Kuo, Yao-Jen yaojenkuo@ntu.edu.tw from DATAINPOINT

Control Flow

What is control flow?

In computer science, control flow (or flow of control) is the order in which individual statements, instructions or function calls of an imperative program are executed or evaluated. The emphasis on explicit control flow distinguishes an imperative programming language from a declarative programming language.

Source: https://en.wikipedia.org/wiki/Control_flow

Control flow in short

• Conditional executions
• Iterations
  • while loop
  • for loop
• Handling exceptions

Conditional Executions

What is a conditional execution?

In computer science, conditional statements are features of a programming language, which perform different computations or actions depending on whether a programmer-specified boolean condition evaluates to true or false.

Source: https://en.wikipedia.org/wiki/Conditional_(computer_programming)

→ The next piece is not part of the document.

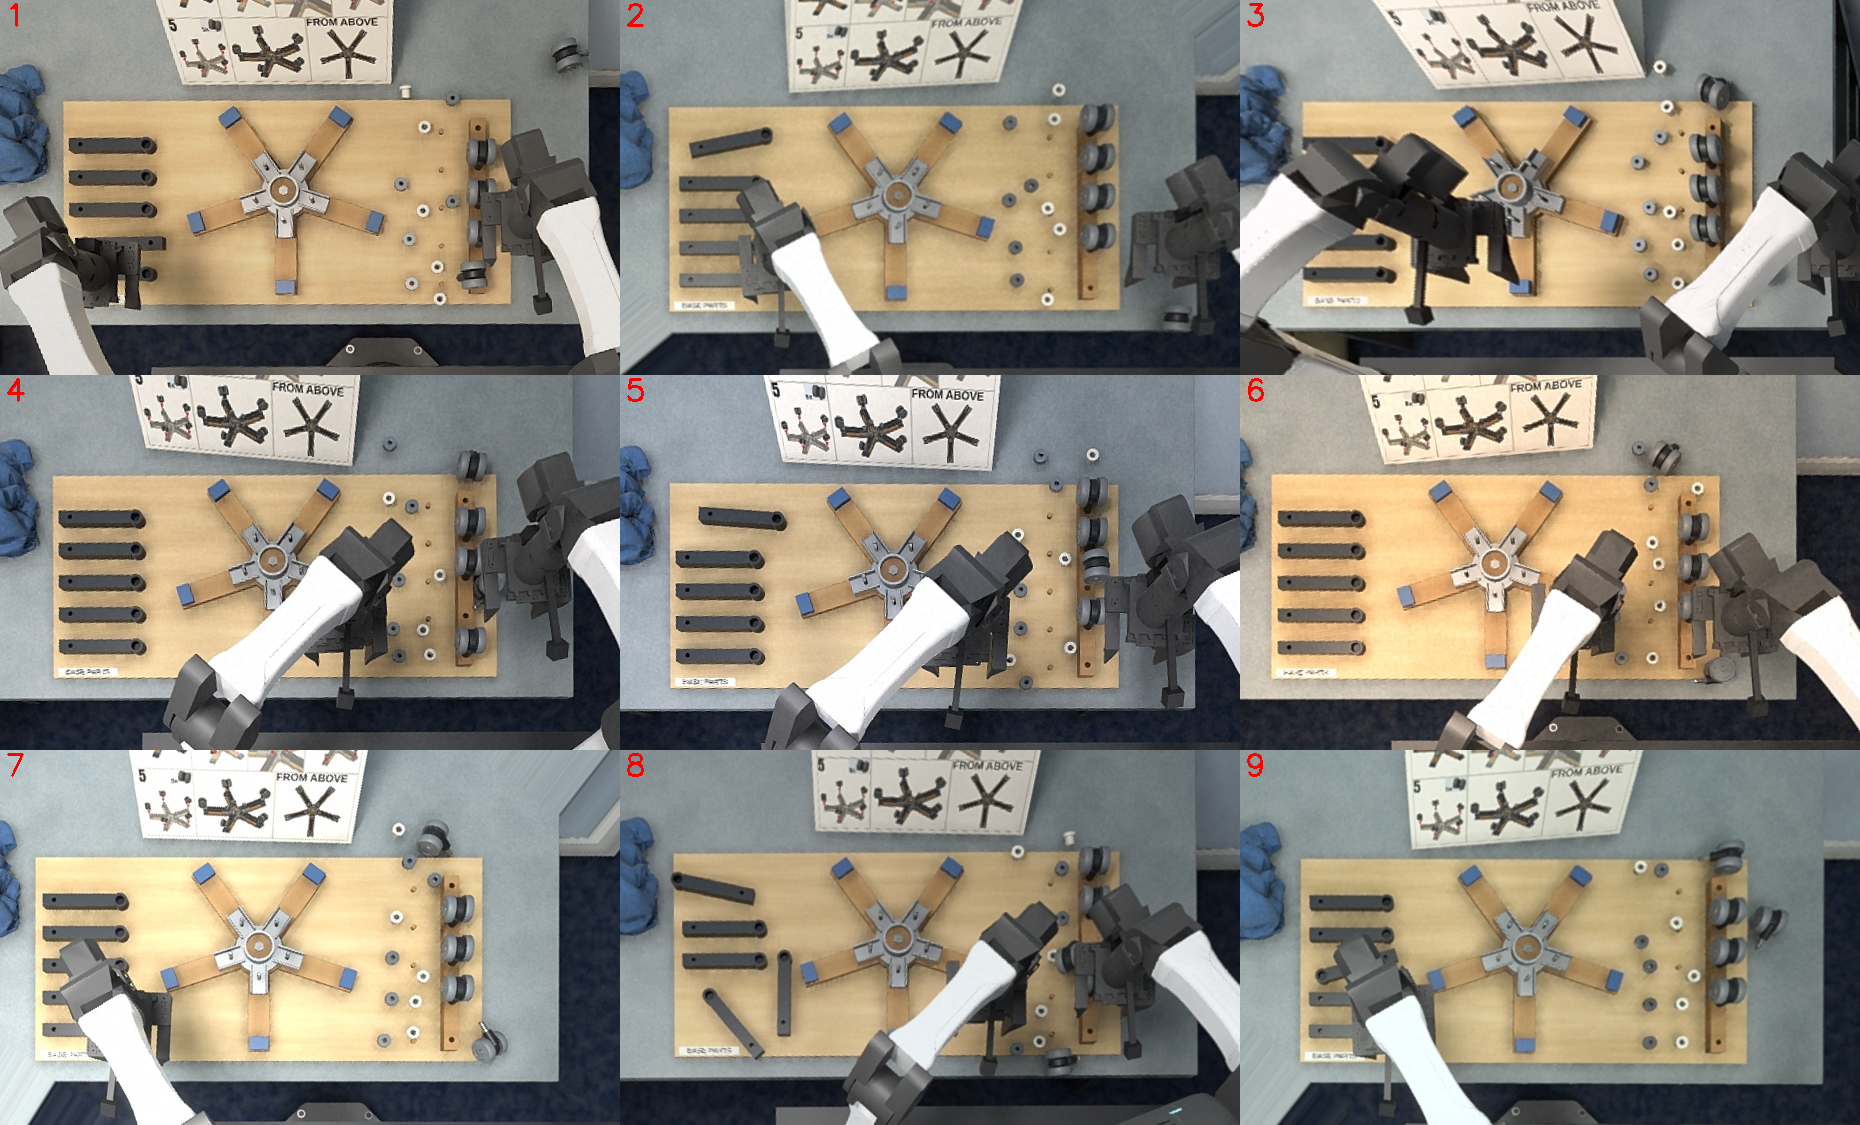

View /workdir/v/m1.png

Use condition and indentation to create a conditional execution

• A condition is an expression that can be evaluated as bool.
• Indentation is necessary since Python does not use curly braces for code blocks.

if CONDITION:
    # statements to be executed if CONDITION is evaluated as True.

Most programming languages use braces { } to define a code block

• Python, however, uses indentation.
• A code block starts with indentation and ends with the first unindented line.
• The amount of indentation is flexible, but it must be consistent throughout that block.

Use relational or logical operators to produce a bool for condition

• ==, !=, >, <, >=, <=, in, not in
• and, or, not

Use if for conditional executions

if CONDITION:
    # statements to be executed if CONDITION is evaluated as True.

Use a code-visualization tool to help you understand the behavior of conditional executions

We can use pythontutor.com to explore the execution of our code.

def return_msg_if_positive(x: int) -> str:
    if x > 0:
        return "{} is positive.".format(x)

print(return_msg_if_positive(5566))
print(return_msg_if_positive(-5566))

5566 is positive.
None

Use if and else to perform alternative executions

Since the condition must be true or false, exactly one of the alternatives will run.

if CONDITION:
    # statements to be executed if CONDITION is evaluated as True.
else:
    # statements to be executed if CONDITION is evaluated as False.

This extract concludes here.